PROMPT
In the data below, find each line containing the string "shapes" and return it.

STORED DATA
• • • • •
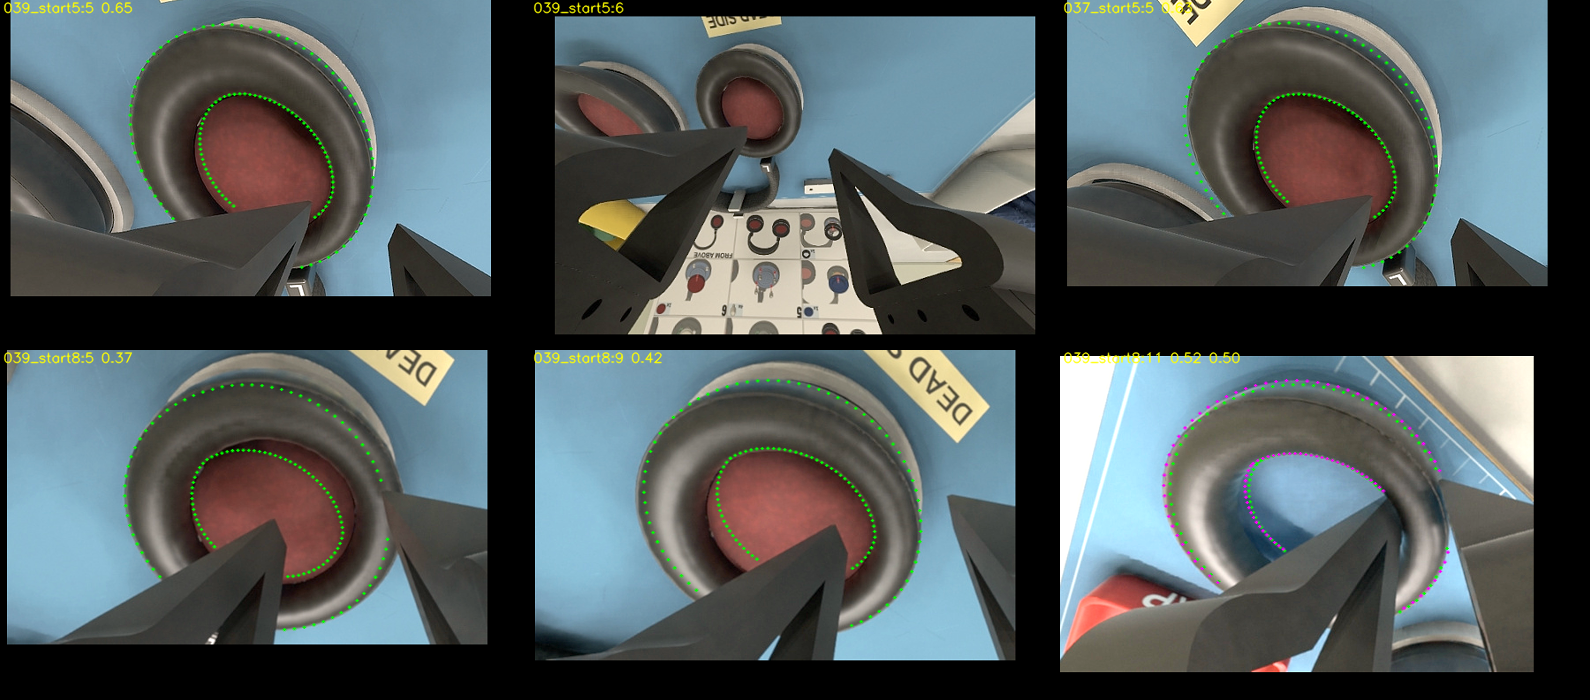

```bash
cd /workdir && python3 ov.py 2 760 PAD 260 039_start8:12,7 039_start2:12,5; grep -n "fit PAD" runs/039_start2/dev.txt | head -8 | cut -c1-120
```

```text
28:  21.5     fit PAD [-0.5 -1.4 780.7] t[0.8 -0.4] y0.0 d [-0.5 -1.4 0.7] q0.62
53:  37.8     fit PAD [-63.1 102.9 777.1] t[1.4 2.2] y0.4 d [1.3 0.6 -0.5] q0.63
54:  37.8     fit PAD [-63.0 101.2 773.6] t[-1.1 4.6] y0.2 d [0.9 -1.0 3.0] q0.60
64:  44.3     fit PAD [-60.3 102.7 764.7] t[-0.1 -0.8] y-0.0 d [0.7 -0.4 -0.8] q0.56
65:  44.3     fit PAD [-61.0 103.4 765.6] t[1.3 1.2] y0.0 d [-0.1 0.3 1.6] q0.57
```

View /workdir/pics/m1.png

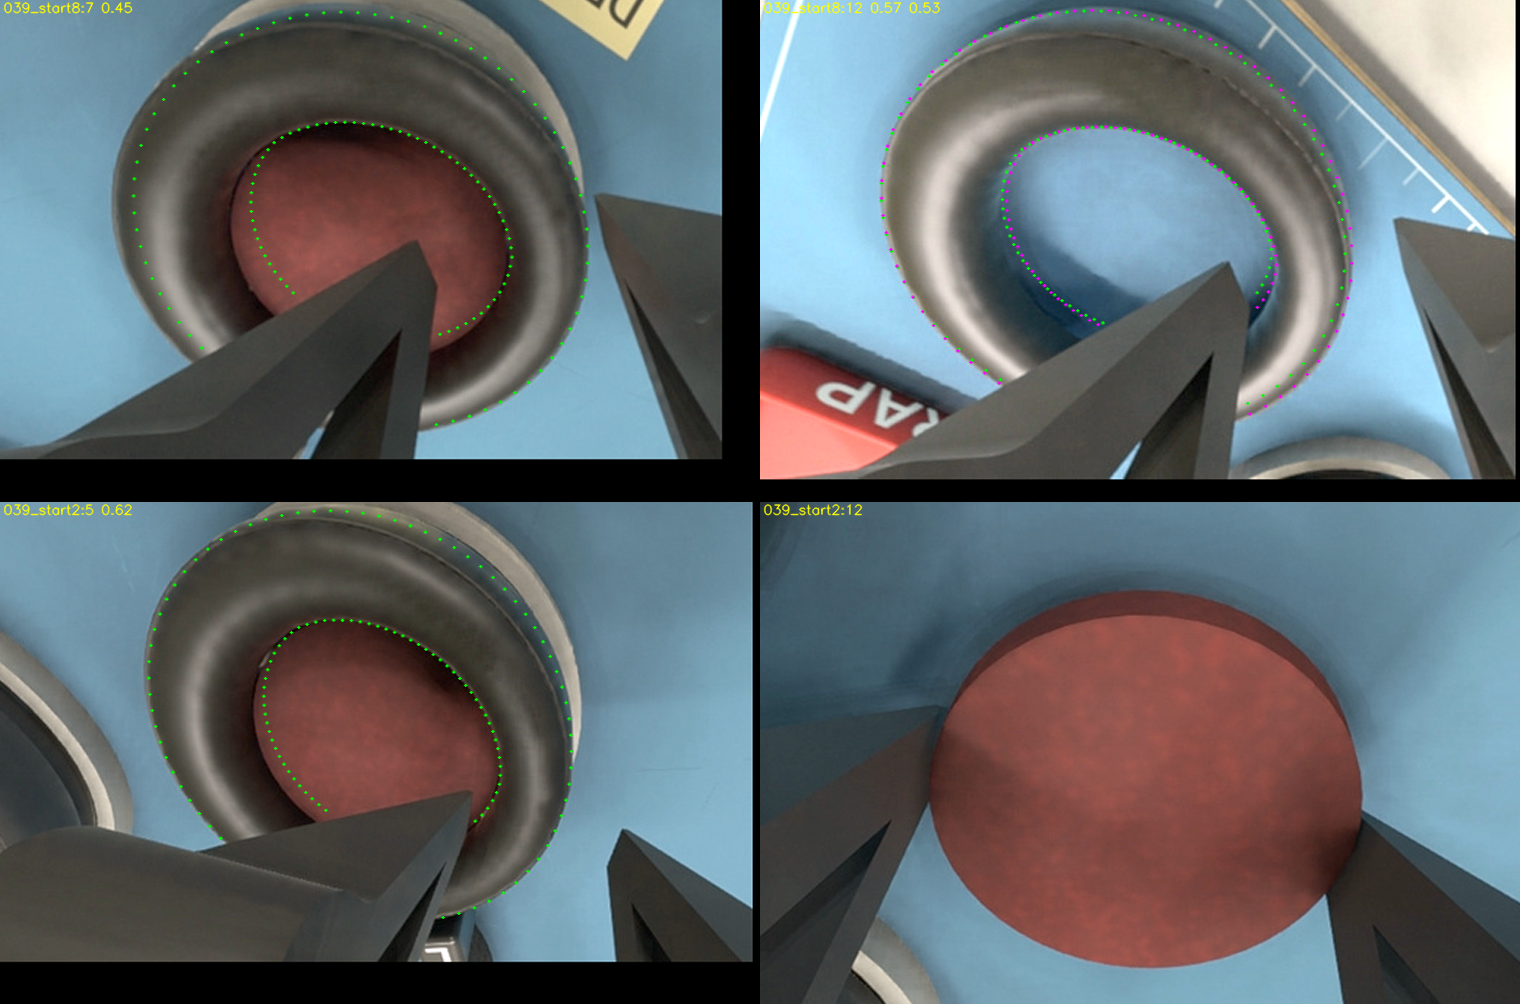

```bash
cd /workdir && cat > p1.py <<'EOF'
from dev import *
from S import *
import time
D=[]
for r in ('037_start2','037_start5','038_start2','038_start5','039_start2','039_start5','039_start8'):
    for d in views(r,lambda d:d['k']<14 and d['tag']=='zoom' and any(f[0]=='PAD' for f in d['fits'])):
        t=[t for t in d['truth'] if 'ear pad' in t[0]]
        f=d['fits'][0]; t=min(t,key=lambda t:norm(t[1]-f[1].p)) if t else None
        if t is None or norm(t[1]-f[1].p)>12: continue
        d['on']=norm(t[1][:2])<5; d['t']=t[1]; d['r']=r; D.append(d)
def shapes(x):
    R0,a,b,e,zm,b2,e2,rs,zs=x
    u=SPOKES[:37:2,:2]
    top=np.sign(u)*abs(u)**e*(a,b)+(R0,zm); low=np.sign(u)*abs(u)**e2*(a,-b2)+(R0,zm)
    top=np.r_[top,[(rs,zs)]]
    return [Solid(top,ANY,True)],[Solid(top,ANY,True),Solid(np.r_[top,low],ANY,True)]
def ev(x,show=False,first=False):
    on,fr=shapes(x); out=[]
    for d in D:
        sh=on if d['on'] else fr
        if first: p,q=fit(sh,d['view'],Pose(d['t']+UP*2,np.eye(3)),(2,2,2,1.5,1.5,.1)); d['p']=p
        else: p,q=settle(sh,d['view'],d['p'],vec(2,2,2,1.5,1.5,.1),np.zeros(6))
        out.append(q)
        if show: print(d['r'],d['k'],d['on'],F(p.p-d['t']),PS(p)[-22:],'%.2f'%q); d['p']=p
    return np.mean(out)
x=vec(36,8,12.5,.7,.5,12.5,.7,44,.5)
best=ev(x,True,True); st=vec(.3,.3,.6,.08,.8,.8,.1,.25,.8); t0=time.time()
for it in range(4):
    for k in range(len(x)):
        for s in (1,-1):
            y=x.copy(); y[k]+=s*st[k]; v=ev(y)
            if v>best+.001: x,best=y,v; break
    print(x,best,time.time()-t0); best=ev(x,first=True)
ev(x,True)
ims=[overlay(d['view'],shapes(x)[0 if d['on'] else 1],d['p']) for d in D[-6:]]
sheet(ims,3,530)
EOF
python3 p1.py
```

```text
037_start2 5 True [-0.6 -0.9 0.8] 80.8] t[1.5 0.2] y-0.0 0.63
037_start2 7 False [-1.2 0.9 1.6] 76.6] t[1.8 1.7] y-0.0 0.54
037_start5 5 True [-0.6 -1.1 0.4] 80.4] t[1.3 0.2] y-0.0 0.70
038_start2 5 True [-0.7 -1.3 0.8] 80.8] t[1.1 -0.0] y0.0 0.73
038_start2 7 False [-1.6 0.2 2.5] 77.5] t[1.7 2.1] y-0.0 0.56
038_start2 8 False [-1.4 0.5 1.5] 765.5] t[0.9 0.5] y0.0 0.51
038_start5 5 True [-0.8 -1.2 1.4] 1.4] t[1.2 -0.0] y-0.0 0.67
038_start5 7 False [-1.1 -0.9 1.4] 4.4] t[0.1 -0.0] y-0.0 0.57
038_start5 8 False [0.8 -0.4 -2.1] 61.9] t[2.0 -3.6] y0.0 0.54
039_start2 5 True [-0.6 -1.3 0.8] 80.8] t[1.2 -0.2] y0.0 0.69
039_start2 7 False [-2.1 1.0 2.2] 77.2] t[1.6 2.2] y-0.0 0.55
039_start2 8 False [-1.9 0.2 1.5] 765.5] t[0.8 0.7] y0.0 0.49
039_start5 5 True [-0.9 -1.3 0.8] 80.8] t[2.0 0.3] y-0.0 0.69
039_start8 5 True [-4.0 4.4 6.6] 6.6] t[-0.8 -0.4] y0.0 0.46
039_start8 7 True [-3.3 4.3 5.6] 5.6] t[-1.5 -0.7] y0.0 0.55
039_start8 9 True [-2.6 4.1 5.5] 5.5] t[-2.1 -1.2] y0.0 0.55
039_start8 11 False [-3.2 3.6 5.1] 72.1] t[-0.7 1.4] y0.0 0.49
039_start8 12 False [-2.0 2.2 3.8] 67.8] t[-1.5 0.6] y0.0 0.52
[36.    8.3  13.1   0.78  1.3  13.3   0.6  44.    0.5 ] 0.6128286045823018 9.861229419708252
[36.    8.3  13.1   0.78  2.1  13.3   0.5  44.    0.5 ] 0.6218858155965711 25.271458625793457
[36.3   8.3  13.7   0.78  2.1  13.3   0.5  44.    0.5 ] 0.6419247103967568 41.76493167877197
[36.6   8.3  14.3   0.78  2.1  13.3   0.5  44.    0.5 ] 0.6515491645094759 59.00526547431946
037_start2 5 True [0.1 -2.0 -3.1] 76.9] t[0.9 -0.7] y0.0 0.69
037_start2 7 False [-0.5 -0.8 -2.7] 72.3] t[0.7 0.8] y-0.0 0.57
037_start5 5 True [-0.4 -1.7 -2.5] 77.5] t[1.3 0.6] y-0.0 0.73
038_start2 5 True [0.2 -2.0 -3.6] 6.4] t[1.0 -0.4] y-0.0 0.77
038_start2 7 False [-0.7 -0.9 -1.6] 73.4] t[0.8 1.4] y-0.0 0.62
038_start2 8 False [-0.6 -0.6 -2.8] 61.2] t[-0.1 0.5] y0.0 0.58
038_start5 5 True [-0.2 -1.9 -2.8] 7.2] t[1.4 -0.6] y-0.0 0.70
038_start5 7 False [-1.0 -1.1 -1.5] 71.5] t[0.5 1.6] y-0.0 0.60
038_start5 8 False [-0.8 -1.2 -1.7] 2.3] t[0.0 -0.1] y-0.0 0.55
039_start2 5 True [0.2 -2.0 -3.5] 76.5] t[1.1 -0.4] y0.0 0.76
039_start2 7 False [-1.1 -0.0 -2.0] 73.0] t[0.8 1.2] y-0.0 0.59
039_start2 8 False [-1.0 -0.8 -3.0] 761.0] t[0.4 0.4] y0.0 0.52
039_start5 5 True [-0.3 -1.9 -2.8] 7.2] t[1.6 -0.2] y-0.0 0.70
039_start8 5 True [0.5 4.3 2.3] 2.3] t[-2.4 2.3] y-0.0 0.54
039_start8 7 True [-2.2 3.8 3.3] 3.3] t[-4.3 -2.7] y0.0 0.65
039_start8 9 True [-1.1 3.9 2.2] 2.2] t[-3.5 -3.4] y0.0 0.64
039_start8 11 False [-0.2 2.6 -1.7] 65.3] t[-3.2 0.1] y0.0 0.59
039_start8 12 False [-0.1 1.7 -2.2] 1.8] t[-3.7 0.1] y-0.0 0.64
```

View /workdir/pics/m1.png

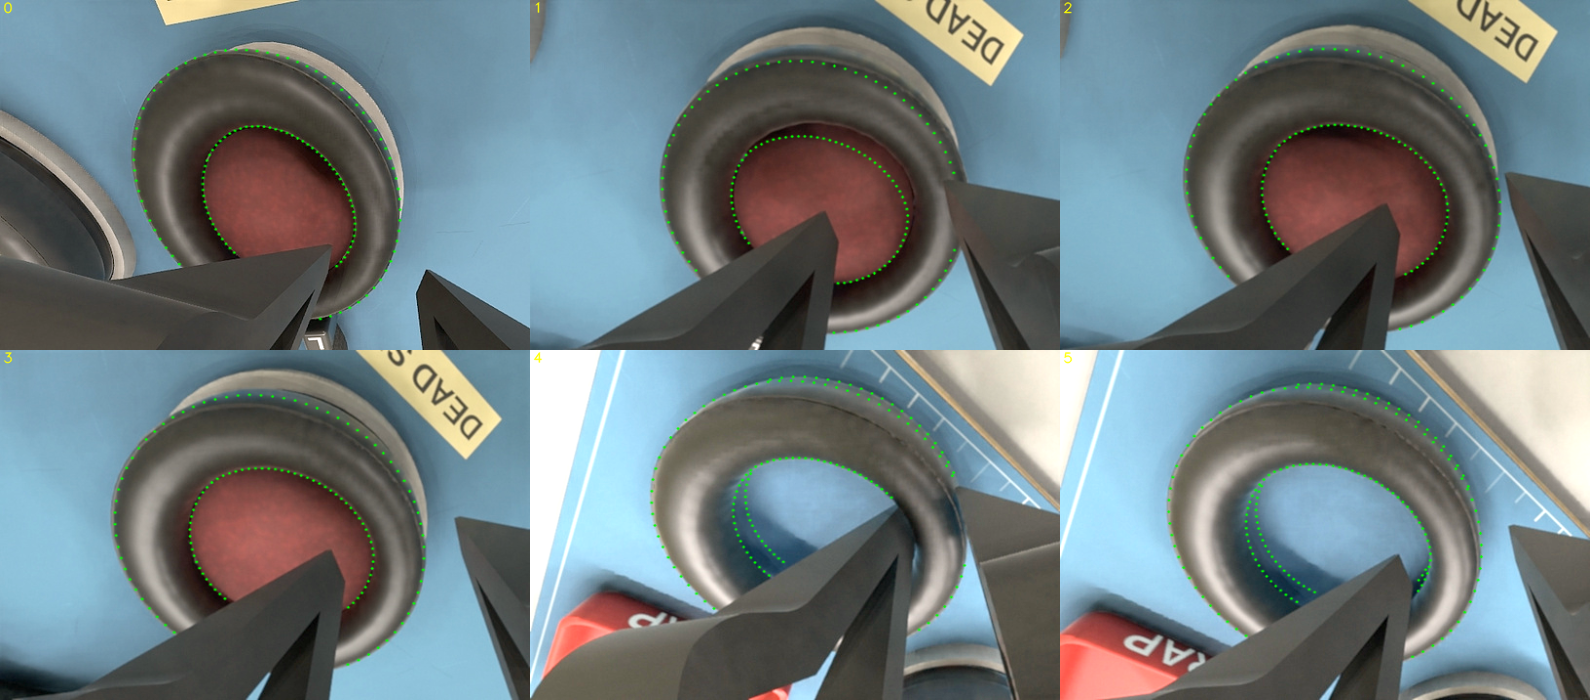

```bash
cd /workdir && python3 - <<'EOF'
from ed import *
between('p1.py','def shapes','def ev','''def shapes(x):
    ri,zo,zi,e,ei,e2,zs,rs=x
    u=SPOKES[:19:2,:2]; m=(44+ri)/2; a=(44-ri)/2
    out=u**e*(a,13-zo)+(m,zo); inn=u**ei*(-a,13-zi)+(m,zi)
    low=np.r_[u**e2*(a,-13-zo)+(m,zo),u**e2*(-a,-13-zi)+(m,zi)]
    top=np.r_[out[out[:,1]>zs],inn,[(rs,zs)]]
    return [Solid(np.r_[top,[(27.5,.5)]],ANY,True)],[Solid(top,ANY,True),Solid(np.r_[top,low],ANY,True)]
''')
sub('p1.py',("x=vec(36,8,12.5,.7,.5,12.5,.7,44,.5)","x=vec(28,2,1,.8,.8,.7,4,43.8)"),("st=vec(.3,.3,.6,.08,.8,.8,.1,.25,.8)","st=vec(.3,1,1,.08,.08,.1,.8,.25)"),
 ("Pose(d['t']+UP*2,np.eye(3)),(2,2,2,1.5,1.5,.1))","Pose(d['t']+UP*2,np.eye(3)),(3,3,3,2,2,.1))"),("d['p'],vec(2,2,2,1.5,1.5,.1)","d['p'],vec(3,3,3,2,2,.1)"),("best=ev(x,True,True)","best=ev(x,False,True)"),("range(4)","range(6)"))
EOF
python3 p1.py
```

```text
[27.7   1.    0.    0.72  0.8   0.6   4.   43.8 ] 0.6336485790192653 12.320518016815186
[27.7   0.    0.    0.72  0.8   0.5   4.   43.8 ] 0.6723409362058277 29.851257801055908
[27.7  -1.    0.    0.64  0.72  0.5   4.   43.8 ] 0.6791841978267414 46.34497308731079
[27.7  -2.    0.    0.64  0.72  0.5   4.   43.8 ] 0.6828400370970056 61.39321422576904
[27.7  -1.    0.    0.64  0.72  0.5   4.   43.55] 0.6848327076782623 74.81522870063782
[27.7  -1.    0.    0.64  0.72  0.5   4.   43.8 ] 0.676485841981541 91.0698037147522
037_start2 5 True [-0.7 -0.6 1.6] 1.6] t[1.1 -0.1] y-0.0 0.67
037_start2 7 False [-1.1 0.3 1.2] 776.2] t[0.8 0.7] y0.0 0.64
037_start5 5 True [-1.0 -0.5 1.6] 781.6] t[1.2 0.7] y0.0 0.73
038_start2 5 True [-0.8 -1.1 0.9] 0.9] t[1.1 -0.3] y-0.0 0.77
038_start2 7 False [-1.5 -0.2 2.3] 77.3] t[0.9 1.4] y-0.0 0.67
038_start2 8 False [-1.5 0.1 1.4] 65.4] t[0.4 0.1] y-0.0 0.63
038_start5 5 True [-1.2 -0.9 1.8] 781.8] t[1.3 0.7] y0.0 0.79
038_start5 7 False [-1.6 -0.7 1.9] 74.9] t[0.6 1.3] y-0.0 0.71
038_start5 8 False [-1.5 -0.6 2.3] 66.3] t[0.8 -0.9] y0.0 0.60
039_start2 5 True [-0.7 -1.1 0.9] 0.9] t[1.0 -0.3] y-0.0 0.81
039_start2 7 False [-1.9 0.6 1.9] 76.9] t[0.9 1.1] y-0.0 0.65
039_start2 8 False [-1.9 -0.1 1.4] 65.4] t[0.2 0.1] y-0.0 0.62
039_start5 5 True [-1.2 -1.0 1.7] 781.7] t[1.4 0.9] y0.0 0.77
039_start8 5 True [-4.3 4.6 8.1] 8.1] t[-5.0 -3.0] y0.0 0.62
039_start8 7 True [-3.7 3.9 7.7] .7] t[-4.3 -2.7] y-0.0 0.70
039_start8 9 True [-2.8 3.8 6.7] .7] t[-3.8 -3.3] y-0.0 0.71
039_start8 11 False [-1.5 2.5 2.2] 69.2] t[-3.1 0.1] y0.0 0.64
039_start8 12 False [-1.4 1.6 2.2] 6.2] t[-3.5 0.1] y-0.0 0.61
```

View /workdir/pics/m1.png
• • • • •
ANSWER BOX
def shapes(x):
    on,fr=shapes(x); out=[]
ims=[overlay(d['view'],shapes(x)[0 if d['on'] else 1],d['p']) for d in D[-6:]]
between('p1.py','def shapes','def ev','''def shapes(x):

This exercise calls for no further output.